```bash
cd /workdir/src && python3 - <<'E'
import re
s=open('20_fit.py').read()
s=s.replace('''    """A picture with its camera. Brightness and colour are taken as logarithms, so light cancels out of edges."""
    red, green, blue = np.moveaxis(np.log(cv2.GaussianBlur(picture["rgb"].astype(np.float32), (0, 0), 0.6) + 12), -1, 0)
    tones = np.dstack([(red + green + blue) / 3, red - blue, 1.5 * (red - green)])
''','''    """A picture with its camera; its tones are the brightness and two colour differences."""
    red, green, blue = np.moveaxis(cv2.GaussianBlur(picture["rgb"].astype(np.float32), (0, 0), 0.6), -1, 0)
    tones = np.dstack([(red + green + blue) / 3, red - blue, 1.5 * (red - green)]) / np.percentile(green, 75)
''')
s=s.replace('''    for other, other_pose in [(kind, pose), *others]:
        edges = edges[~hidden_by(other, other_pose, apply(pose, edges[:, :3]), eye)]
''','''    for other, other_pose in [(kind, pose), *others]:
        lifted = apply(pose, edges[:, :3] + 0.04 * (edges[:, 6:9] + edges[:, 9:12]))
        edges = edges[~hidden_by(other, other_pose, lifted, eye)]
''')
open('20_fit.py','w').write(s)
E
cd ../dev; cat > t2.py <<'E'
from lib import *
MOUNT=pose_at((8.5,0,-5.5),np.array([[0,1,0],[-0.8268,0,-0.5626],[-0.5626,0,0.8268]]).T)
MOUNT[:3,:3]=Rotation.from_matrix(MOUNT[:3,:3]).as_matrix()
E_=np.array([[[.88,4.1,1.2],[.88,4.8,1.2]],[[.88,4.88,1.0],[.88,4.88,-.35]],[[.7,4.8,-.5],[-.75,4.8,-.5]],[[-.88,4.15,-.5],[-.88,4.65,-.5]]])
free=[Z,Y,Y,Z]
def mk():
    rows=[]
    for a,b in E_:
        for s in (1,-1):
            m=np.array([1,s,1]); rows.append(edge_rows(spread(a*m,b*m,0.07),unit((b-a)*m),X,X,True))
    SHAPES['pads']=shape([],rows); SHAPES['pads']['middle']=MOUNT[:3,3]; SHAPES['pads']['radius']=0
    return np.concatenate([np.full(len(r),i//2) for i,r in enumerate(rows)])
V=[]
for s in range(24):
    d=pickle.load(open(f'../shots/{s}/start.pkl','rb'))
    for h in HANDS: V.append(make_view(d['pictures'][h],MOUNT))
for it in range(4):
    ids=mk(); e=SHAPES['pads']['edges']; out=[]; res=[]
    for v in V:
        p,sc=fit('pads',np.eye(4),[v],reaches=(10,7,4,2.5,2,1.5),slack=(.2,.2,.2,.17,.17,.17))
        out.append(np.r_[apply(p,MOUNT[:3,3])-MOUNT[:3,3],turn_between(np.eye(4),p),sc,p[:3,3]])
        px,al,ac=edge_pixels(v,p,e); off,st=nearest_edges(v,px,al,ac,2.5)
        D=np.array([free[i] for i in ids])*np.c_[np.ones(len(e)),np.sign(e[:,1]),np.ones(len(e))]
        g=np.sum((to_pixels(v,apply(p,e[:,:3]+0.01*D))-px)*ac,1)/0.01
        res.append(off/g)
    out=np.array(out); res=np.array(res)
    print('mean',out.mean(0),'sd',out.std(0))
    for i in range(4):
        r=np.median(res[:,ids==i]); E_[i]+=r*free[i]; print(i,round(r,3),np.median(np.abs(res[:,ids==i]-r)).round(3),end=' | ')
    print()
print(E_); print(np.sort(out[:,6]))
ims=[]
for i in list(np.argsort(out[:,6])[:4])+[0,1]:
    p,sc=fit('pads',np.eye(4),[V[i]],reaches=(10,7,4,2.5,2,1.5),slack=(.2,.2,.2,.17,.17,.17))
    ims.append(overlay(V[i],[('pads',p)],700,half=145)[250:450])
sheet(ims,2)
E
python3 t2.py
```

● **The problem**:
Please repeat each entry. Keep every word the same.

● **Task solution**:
```bash
cd /workdir/src && python3 - <<'E'
import re
s=open('20_fit.py').read()
s=s.replace('''    """A picture with its camera. Brightness and colour are taken as logarithms, so light cancels out of edges."""
    red, green, blue = np.moveaxis(np.log(cv2.GaussianBlur(picture["rgb"].astype(np.float32), (0, 0), 0.6) + 12), -1, 0)
    tones = np.dstack([(red + green + blue) / 3, red - blue, 1.5 * (red - green)])
''','''    """A picture with its camera; its tones are the brightness and two colour differences."""
    red, green, blue = np.moveaxis(cv2.GaussianBlur(picture["rgb"].astype(np.float32), (0, 0), 0.6), -1, 0)
    tones = np.dstack([(red + green + blue) / 3, red - blue, 1.5 * (red - green)]) / np.percentile(green, 75)
''')
s=s.replace('''    for other, other_pose in [(kind, pose), *others]:
        edges = edges[~hidden_by(other, other_pose, apply(pose, edges[:, :3]), eye)]
''','''    for other, other_pose in [(kind, pose), *others]:
        lifted = apply(pose, edges[:, :3] + 0.04 * (edges[:, 6:9] + edges[:, 9:12]))
        edges = edges[~hidden_by(other, other_pose, lifted, eye)]
''')
open('20_fit.py','w').write(s)
E
cd ../dev; cat > t2.py <<'E'
from lib import *
MOUNT=pose_at((8.5,0,-5.5),np.array([[0,1,0],[-0.8268,0,-0.5626],[-0.5626,0,0.8268]]).T)
MOUNT[:3,:3]=Rotation.from_matrix(MOUNT[:3,:3]).as_matrix()
E_=np.array([[[.88,4.1,1.2],[.88,4.8,1.2]],[[.88,4.88,1.0],[.88,4.88,-.35]],[[.7,4.8,-.5],[-.75,4.8,-.5]],[[-.88,4.15,-.5],[-.88,4.65,-.5]]])
free=[Z,Y,Y,Z]
def mk():
    rows=[]
    for a,b in E_:
        for s in (1,-1):
            m=np.array([1,s,1]); rows.append(edge_rows(spread(a*m,b*m,0.07),unit((b-a)*m),X,X,True))
    SHAPES['pads']=shape([],rows); SHAPES['pads']['middle']=MOUNT[:3,3]; SHAPES['pads']['radius']=0
    return np.concatenate([np.full(len(r),i//2) for i,r in enumerate(rows)])
V=[]
for s in range(24):
    d=pickle.load(open(f'../shots/{s}/start.pkl','rb'))
    for h in HANDS: V.append(make_view(d['pictures'][h],MOUNT))
for it in range(4):
    ids=mk(); e=SHAPES['pads']['edges']; out=[]; res=[]
    for v in V:
        p,sc=fit('pads',np.eye(4),[v],reaches=(10,7,4,2.5,2,1.5),slack=(.2,.2,.2,.17,.17,.17))
        out.append(np.r_[apply(p,MOUNT[:3,3])-MOUNT[:3,3],turn_between(np.eye(4),p),sc,p[:3,3]])
        px,al,ac=edge_pixels(v,p,e); off,st=nearest_edges(v,px,al,ac,2.5)
        D=np.array([free[i] for i in ids])*np.c_[np.ones(len(e)),np.sign(e[:,1]),np.ones(len(e))]
        g=np.sum((to_pixels(v,apply(p,e[:,:3]+0.01*D))-px)*ac,1)/0.01
        res.append(off/g)
    out=np.array(out); res=np.array(res)
    print('mean',out.mean(0),'sd',out.std(0))
    for i in range(4):
        r=np.median(res[:,ids==i]); E_[i]+=r*free[i]; print(i,round(r,3),np.median(np.abs(res[:,ids==i]-r)).round(3),end=' | ')
    print()
print(E_); print(np.sort(out[:,6]))
ims=[]
for i in list(np.argsort(out[:,6])[:4])+[0,1]:
    p,sc=fit('pads',np.eye(4),[V[i]],reaches=(10,7,4,2.5,2,1.5),slack=(.2,.2,.2,.17,.17,.17))
    ims.append(overlay(V[i],[('pads',p)],700,half=145)[250:450])
sheet(ims,2)
E
python3 t2.py
```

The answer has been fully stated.